I sit in my kitchen and I hear the wind whistling through the buildings. It’s a low, plaintive sound; almost the stereotypical sound of winter wind, but there is something else mixed into it. It’s that icy December wind that is bound up with the death of all things and the darkest days of the year. At two in the afternoon, the sun has already begun to sink lower in the sky and the shadows have lengthened. The sky is a purplish grey and the clouds are hanging heavily. Perfect time to brew a cuppa and curl up with book or holiday movie, I think. I seem glued to my chair though, not even wanting to stand up to turn on the light switch. The kitchen was getting quite dark, but for some reason I was finding the oddest comfort in sitting in the shadows listening to the howling of the wind.
The past two weeks, since I had returned from London had been difficult. My unhappiness with the programme, at least where the education project was concerned, had begun to take its toll and colour the rest of my experiences. My first summative assignment had been returned and for someone who is obsessed with being perfect, coming just shy of a first was still maddening. Thanksgiving had come and gone and it was the first one I had spent so far from my family and friends. Though I had managed a fairly good representation of a Thanksgiving dinner, it was still a Thanksgiving dinner for one. By the first week of December, I had begun to feel slightly less down. I had made an appointment to see my course director to discuss the education project and my inability to find an Easter work placement. I had jumped into the next assignments and was pouring my energy into the choir for our first performance. I was still on a high from the performance the next afternoon when I received some news that brought on the worst bout of depression I’ve had in over ten years.

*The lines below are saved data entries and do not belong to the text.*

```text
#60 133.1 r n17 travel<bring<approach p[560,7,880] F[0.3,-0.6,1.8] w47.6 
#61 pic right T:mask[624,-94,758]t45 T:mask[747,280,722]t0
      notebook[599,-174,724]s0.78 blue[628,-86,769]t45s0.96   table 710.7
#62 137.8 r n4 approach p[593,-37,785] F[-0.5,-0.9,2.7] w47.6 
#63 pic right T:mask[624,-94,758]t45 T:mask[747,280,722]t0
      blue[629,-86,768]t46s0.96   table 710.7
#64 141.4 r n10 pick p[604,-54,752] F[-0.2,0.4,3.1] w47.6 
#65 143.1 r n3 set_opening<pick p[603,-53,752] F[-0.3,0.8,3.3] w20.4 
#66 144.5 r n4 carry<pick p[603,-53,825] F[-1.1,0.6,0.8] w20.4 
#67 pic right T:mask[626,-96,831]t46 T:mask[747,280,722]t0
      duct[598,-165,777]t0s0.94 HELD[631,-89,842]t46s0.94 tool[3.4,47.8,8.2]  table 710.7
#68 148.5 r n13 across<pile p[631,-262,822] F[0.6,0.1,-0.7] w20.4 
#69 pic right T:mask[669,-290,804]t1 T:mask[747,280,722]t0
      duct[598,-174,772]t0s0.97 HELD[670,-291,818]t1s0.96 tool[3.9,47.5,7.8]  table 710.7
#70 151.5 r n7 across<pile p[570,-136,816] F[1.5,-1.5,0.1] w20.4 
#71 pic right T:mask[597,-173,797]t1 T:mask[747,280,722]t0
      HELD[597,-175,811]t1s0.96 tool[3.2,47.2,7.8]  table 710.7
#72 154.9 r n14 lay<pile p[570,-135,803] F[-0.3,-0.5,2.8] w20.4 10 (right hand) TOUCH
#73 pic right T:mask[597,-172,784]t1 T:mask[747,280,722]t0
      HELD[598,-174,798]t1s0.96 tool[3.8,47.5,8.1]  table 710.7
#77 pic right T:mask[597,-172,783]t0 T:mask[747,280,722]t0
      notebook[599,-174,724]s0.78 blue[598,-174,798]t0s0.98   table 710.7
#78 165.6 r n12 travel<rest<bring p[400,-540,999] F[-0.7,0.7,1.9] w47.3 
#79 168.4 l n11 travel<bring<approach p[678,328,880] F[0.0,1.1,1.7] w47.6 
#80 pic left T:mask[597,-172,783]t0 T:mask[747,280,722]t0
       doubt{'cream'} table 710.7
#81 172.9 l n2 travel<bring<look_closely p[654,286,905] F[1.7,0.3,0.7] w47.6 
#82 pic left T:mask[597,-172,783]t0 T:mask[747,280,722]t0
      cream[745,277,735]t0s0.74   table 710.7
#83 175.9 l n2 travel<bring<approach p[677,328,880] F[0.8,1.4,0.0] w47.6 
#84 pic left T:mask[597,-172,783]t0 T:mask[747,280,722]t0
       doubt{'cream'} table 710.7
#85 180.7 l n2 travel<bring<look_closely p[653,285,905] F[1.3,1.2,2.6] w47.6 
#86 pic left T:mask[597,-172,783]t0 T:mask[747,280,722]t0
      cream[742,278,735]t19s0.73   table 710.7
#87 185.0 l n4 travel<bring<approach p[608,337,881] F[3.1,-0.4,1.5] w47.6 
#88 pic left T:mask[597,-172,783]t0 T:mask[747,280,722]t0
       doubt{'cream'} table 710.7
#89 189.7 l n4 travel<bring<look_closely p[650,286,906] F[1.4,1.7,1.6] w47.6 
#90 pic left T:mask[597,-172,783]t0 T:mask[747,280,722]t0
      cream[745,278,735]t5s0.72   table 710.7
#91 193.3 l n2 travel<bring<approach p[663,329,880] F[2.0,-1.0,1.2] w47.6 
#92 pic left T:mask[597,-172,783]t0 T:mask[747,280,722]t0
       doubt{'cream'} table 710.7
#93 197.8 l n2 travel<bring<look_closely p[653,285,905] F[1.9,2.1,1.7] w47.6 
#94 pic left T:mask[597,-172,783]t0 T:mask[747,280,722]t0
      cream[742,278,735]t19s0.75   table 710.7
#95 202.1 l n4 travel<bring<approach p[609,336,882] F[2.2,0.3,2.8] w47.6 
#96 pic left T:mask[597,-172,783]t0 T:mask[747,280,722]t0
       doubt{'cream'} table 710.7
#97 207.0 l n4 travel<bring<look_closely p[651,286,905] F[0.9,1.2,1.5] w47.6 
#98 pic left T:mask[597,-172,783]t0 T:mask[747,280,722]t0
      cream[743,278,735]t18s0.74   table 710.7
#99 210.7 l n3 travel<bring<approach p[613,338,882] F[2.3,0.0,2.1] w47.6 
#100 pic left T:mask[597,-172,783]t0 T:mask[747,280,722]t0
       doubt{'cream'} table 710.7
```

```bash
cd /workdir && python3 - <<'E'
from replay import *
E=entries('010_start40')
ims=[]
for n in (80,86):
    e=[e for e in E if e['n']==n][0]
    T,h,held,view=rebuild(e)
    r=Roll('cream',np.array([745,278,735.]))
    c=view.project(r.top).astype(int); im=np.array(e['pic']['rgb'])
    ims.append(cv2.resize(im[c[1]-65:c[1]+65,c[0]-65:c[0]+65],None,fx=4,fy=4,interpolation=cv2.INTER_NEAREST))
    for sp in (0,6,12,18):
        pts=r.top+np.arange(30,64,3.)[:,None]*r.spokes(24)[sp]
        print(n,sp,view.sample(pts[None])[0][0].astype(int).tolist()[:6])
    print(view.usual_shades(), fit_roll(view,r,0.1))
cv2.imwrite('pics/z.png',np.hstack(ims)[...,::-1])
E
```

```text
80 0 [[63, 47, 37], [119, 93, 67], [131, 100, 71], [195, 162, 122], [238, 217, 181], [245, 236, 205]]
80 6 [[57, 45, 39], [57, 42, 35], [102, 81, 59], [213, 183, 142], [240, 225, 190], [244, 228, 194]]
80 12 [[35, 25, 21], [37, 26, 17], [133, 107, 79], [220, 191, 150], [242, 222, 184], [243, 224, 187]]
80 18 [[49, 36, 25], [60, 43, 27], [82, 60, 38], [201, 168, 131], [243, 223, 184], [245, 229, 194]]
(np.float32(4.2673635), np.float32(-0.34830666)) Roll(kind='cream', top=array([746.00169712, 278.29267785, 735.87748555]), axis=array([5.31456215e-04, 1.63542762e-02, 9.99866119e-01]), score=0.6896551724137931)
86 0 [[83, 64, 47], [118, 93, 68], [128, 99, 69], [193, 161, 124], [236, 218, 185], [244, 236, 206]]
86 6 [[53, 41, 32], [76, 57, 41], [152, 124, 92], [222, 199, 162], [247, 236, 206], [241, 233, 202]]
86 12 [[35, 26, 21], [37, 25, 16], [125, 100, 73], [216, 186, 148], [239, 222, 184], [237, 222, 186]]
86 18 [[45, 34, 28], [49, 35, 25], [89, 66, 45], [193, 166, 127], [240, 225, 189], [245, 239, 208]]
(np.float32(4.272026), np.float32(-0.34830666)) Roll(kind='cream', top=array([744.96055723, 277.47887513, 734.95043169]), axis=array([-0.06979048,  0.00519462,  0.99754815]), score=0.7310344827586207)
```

Knowing that life continues without you is difficult. It makes you feel inferior and expendable. It also reminds you of all of the other times you’ve been hurt and all of a sudden you’re brain finds more and more to be upset about. It becomes a feeding frenzy with your sanity and happiness as the prey. I spent three days in that frenzy with those sharks ripping away at my self-esteem and future plans. I had none of my usual comforts like flooring it down Rt 295 at 75 mph, running around with my ferrets and cuddling them when I felt like I needed a hug, or watching endless replays of My Little Pony (don’t judge, I’m sure you watch bizarre things, too). I might not have had MLP, but I had QI and The Thick of It. I will be forever grateful to Malcolm Tucker for managing to make me laugh in the middle of that dark place. I also had my friends, both here and at home. I spent hours talking with them and they spent hours listening. I managed to wake up Saturday after a particularly difficult evening and finally feel something other than sadness or numbness. I woke up on Saturday and felt more like myself. It took a few more days to get back to feeling 100% but even now, occasionally one of those sharks will start to swim closer. For the moment though, they are serene.
The wind is whipping up again even more now. I smile and shake my head. What an amazing sound, I think. An hour later and the shadows have all but taken over. The purplish grey sky is now a darker blue grey and the orange lamps have been switched on. I finally stand and switch on the light. Time for a cuppa and that movie, I think.